My mom is lying to me. Once I woke up and found out my mom had been seeing a man at night. He was always there shirtless in the basement. I really hate him, but im not sure why. He never did anything to me except lie on the couch with my mom. Sometimes i wake up in the middle of the night to the tv being on. Theyre either talking or watching tv. Once i could have sworn they were having sex. i dont know why i hate this man. Do i have the right to hate him? he doesnt want to meet me. hes scared, and i know that because my mom said so. i have talked to my mom about this a lot but she always invites him over again when im asleep. Once i also read their texts (long story; not enough characters to describe it) and they called eachother baby and honey. I really dont know what this is but i dont want him in my life AT ALL

Tel-jeunes’ answer

Hello!


I just read your message; I understand that you're going through a lot of emotions. Let's take a look at the situation ok?


It is often difficult for children to see or discover that their parents are having a lover. They need time and go through many emotions in the process of this new reality. I want you to know that it's normal that you find this situation difficult. You have the right to feel anger, sadness, etc. You don't " have " to like this man. Ok?

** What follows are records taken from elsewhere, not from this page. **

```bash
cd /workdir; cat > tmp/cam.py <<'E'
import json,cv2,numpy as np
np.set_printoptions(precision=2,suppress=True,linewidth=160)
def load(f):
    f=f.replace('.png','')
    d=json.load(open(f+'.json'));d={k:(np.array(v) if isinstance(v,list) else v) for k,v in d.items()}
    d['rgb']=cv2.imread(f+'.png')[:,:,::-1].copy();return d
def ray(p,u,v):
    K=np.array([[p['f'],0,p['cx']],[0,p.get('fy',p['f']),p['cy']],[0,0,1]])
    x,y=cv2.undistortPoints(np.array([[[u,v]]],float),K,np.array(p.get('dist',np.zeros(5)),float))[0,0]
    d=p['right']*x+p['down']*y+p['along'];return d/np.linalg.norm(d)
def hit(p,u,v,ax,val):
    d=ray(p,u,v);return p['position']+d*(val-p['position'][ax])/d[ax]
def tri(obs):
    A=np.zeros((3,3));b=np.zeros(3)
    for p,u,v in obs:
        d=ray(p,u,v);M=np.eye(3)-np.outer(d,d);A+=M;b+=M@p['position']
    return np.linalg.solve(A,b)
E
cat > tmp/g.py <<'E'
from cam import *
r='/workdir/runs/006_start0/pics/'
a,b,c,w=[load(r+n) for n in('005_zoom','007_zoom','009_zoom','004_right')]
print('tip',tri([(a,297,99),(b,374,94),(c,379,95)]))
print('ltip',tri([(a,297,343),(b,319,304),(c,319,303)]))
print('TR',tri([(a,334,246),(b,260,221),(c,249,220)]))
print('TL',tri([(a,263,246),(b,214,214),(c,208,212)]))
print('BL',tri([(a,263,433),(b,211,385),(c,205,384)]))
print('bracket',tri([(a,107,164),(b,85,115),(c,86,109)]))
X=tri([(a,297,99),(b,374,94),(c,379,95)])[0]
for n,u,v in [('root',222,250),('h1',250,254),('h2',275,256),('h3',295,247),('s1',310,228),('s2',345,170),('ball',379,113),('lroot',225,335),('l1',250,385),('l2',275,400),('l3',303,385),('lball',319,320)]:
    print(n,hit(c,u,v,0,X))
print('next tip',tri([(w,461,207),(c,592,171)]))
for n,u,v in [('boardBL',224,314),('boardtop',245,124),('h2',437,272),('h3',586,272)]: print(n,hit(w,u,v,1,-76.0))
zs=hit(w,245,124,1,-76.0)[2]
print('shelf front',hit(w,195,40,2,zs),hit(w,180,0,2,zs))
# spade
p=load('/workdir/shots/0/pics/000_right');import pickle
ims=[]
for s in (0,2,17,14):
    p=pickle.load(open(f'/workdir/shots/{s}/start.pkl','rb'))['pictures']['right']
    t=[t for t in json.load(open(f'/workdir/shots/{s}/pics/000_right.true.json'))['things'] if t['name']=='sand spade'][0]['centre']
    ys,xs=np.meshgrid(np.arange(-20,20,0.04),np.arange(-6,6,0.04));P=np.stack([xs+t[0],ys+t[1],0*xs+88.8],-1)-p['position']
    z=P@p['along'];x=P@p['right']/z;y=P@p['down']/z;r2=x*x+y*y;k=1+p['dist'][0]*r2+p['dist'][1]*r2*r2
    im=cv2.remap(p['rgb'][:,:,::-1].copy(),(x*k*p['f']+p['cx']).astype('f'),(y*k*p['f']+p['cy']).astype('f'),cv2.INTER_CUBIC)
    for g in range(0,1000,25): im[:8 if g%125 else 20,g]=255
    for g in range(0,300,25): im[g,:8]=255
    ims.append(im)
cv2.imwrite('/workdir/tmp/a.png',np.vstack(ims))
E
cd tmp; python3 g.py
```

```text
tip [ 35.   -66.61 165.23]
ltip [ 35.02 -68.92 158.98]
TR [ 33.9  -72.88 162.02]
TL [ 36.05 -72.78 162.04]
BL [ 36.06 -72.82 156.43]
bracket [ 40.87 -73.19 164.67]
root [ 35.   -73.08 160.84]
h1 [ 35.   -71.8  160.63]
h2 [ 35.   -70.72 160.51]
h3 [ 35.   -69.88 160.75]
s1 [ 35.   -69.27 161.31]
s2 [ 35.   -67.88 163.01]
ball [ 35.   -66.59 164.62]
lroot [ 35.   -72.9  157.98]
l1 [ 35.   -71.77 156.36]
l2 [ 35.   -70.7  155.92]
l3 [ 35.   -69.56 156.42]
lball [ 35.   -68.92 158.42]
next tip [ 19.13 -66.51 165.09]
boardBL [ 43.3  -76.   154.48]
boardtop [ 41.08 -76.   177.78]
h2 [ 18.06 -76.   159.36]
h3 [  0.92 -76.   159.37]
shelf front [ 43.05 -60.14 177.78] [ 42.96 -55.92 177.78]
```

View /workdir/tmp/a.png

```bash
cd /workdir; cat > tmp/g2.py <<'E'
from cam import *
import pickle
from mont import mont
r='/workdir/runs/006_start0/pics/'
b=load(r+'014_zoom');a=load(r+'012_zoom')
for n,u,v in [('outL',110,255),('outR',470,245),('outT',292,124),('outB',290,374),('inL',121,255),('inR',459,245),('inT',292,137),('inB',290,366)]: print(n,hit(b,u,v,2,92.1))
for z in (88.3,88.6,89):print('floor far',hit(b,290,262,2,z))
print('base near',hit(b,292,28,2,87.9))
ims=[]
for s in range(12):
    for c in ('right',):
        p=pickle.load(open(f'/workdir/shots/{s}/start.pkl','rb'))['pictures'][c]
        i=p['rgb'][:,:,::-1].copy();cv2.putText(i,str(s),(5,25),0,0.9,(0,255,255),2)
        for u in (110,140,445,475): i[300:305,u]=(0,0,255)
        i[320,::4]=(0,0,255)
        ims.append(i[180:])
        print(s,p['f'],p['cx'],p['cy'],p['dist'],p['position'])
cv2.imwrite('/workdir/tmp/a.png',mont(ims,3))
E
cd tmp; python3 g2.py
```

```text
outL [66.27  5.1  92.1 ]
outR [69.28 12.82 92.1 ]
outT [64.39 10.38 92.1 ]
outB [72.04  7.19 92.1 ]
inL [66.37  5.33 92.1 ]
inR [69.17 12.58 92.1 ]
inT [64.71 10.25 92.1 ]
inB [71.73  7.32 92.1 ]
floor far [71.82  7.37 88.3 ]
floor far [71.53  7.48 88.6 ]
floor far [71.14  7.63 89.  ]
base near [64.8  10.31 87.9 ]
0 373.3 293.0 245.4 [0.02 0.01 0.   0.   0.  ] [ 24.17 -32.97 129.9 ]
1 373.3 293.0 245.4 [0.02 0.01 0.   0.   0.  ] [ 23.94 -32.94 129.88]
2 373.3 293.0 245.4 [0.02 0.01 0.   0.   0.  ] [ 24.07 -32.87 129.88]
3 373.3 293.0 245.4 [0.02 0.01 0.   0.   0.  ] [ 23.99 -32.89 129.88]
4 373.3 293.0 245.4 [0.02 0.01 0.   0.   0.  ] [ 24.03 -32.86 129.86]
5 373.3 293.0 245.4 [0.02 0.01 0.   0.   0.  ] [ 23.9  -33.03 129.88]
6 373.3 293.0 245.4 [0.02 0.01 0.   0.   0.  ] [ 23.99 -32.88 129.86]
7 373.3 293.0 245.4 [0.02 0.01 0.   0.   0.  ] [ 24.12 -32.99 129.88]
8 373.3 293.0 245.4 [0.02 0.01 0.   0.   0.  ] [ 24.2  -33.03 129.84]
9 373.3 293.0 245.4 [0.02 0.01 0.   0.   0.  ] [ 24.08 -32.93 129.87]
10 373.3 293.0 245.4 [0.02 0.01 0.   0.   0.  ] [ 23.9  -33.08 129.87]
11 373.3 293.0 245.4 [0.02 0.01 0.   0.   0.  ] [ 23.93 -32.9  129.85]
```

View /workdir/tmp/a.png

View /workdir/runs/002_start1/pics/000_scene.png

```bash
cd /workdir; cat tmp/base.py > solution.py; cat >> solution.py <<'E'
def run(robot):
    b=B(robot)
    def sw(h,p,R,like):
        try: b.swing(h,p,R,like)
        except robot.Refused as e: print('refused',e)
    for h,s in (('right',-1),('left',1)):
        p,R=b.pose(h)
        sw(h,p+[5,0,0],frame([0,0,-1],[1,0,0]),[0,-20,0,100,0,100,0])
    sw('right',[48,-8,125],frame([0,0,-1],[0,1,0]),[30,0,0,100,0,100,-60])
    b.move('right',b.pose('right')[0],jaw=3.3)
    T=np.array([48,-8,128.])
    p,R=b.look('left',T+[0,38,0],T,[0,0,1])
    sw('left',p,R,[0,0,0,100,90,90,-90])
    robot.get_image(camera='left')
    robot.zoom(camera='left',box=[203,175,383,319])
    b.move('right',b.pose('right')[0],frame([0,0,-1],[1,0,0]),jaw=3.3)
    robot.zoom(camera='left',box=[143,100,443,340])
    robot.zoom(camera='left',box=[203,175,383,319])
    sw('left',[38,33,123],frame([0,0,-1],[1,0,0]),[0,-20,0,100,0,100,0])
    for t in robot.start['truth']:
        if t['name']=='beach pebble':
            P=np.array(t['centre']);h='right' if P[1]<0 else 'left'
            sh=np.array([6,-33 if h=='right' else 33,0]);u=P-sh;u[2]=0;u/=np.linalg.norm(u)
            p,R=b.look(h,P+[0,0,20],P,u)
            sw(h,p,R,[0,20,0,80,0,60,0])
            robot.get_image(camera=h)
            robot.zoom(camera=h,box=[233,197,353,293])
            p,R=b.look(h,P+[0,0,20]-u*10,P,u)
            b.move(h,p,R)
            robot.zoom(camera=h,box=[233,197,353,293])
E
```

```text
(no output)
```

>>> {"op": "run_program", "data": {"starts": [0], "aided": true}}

You mention hating him, but not being sure why. You know, our feelings can be related to thoughts, to fears, etc. For example, some children will talk about their fear of losing their parent or losing their place in their parent's heart, etc. What do you think about your mom having a love life? Are you scared of something?


You know, we don't have control over our parent's love life. They are our parents, but also people. Your mother can meet someone that she likes and that she wants to develop a relationship with. Do you agree with me? Still, we can find ways to cope with the situation. Some children will propose to their parents to keep a special moment to be alone together. For example, it can be one evening every week or a moment in the weekend, etc. Others will ask to meet with the person, others will ask for some time to feel ready, etc. We can also talk with our parent about how we feel. And you, what could help you right now? Do you have ideas about what could help you deal with this situation?



I really do hope my answer will encourage you. Please feel welcome to write us back if you feel like it!